Thursday, 11 March 2010
Funny You Should Write That: Part 2
Some of the tricks mentioned in part one for structuring individual jokes can be expanded and applied to creating the perfect comic storyline. However, before I start discussing how best to do this (and how I personally go about structuring a novel) I want to look briefly at the two forms of non-novel writing which I find the most useful when thinking about the structures of my books.

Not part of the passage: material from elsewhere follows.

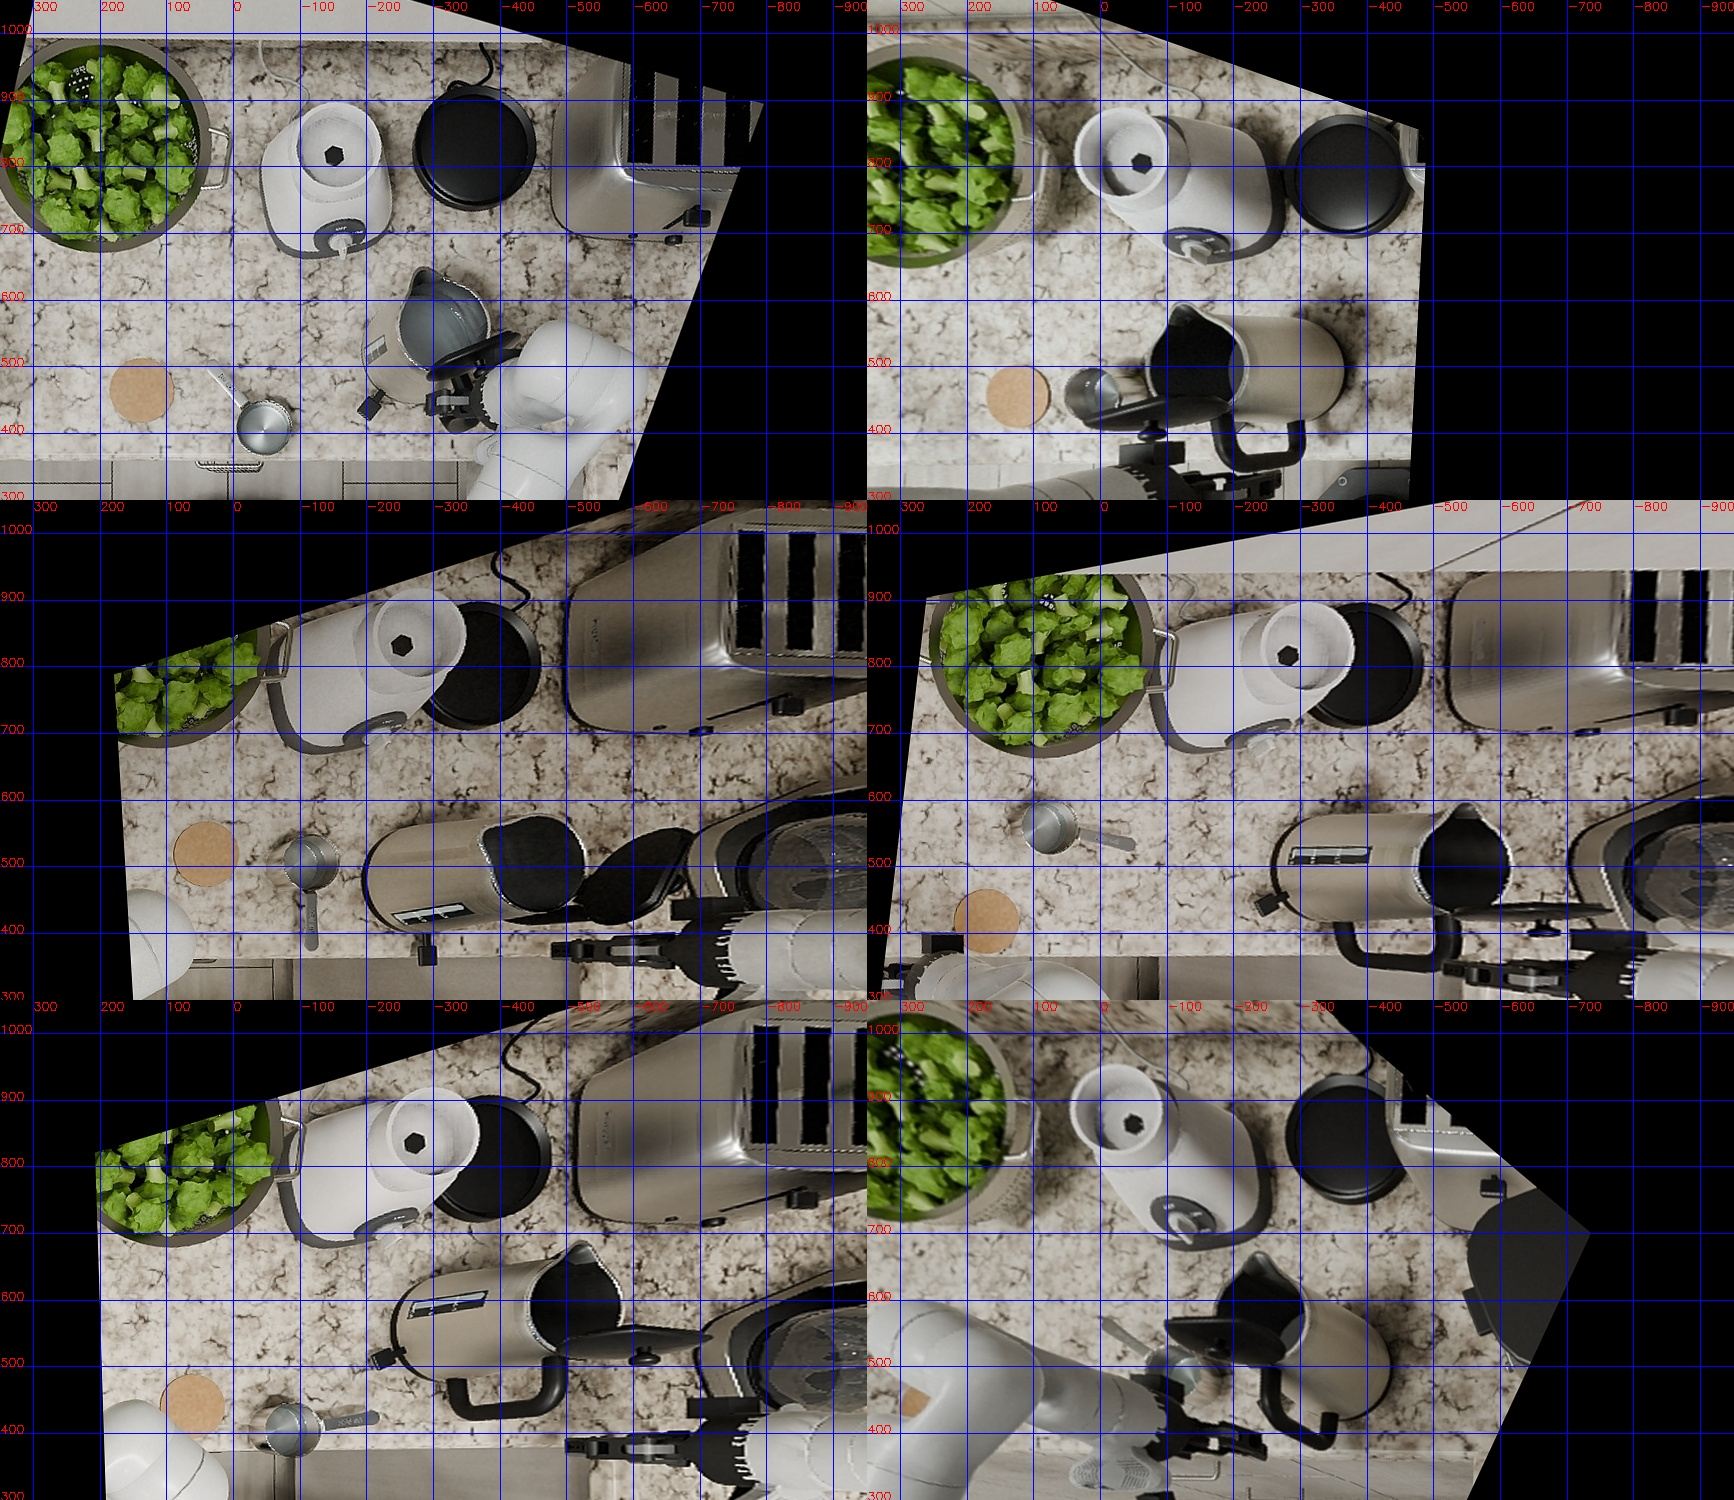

Two Act Sit Com with Multiple StorylinesThe basic structure for a sit com, whether British or American, is essentially that of a two act play. The viewer is quickly introduced to the ideas and themes which will be explored in the episode; a crisis occurs roughly at the midway point (just before the ad break if the show is on commercial television); this is often temporarily resolved or (more likely) suppressed in some way, only to escalate further later on. Finally there is an enormous crisis, and this is either resolved (on the whole, US sit coms like tidy endings), or we fade out on a scene of complete and utter chaos (think back to almost any episode of Fawlty Towers where we leave Basil in the most hideous mess). Within this basic two act structure, the writers will be weaving a web of storylines – usually at least three. The main storyline, known as the ‘A’ story, dominates the episode; and there will usually be two lesser plots running alongside it (‘B’ and ‘C’). Sometimes, if there is a very strong ‘B’ story, a minor plotline known as a ‘runner’ (sometimes not much more than a running gag) will be used to break up the action. This use of different storylines is important in creating pace and tension – you flip from one to the other leaving the viewer desperate to know what happens next; and for creating peaks and troughs of interest at different times in the different storylines. It is easy to see how this use of multiple plot lines criss-crossing each other is excellent fodder for the novelist. Marian Keyes is a brilliant exponent of this technique. She will have at least two main storylines running in a book, sometimes set at different points in time, and flip between them every few chapters leaving the reader with a cliff-hanger each time she does so. Thus, in Rachel’s Holiday we switch between Rachel’s life in the re-hab centre and her previous life in New York, being given just enough time to become fully absorbed in one setting before we are snatched away and deposited in the other. The result: a complete and utter page-turner.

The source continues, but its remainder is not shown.